On 9.5.16 11:43 , Chetan Mehrotra wrote:
To highlight - As mentioned earlier the user of proposed api is tying
itself to implementation details of Oak and if this changes later then that
code would also need to be changed. Or as Ian summed it up

if the API is introduced it should create an out of band agreement with
the consumers of the API to act responsibly.

So what does "to act responsibly" actually means? Are we even in a position to precisely specify this? Experience tells me that we only find out about those semantics after the fact when dealing with painful and expensive customer escalations.

And even if we could, it would tie Oak into very tight constraints on how it has to behave and how not. Constraints that would turn out prohibitively expensive for future evolution. Furthermore a huge amount of resources would be required to formalise such constraints via test coverage to guard against regressions.

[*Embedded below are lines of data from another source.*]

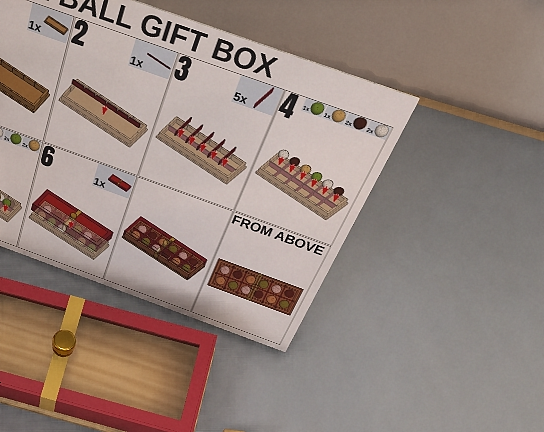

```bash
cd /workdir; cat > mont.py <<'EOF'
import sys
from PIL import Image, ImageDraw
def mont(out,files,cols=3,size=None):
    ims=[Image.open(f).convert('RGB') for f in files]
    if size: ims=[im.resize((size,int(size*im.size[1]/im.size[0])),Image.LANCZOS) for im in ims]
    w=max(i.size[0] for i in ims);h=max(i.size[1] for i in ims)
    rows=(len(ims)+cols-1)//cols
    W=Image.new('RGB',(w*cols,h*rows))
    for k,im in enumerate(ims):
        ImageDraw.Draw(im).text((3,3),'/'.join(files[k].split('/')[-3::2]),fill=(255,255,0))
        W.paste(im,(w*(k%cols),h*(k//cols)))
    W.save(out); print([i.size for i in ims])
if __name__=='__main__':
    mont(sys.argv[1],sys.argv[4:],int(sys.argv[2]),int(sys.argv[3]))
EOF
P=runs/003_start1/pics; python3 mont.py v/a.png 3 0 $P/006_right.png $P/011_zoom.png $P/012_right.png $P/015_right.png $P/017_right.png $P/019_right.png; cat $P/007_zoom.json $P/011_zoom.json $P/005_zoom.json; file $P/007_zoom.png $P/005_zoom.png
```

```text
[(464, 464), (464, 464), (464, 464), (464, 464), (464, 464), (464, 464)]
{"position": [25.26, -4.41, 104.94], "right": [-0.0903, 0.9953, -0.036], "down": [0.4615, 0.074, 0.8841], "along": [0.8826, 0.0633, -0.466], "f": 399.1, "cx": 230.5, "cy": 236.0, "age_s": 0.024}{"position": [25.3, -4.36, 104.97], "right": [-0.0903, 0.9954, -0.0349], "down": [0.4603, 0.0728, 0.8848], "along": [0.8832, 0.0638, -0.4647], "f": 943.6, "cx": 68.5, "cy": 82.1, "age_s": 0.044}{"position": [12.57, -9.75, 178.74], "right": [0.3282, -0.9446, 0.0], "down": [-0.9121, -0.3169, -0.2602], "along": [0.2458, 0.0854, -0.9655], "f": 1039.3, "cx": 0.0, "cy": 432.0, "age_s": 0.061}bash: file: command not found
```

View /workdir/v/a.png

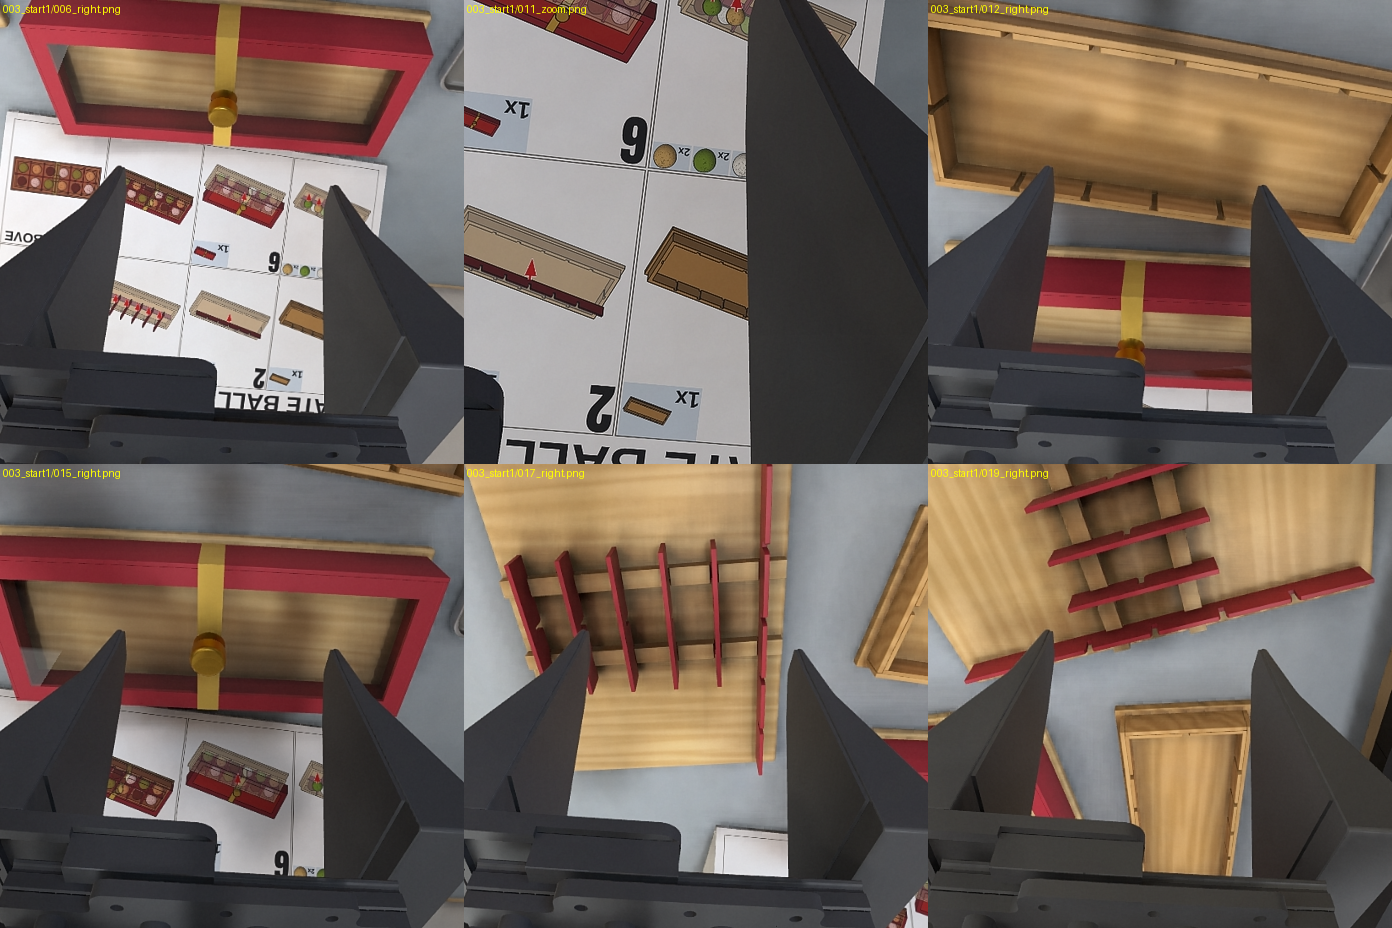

The method is to be used for those important case where you do rely on
implementation detail to get optimal performance in very specific
scenarios. Its like DocumentNodeStore making use of some Mongo specific API
to perform some important critical operation to achieve better performance
by checking if the underlying DocumentStore is Mongo based.

Right, but the Mongo specific API is a (hopefully) well thought through API where as with your proposal there are a lot of open questions and concerns as per my last mail.

Mongo (and any other COTS DB) for good reasons also don't give you direct access to its internal file handles.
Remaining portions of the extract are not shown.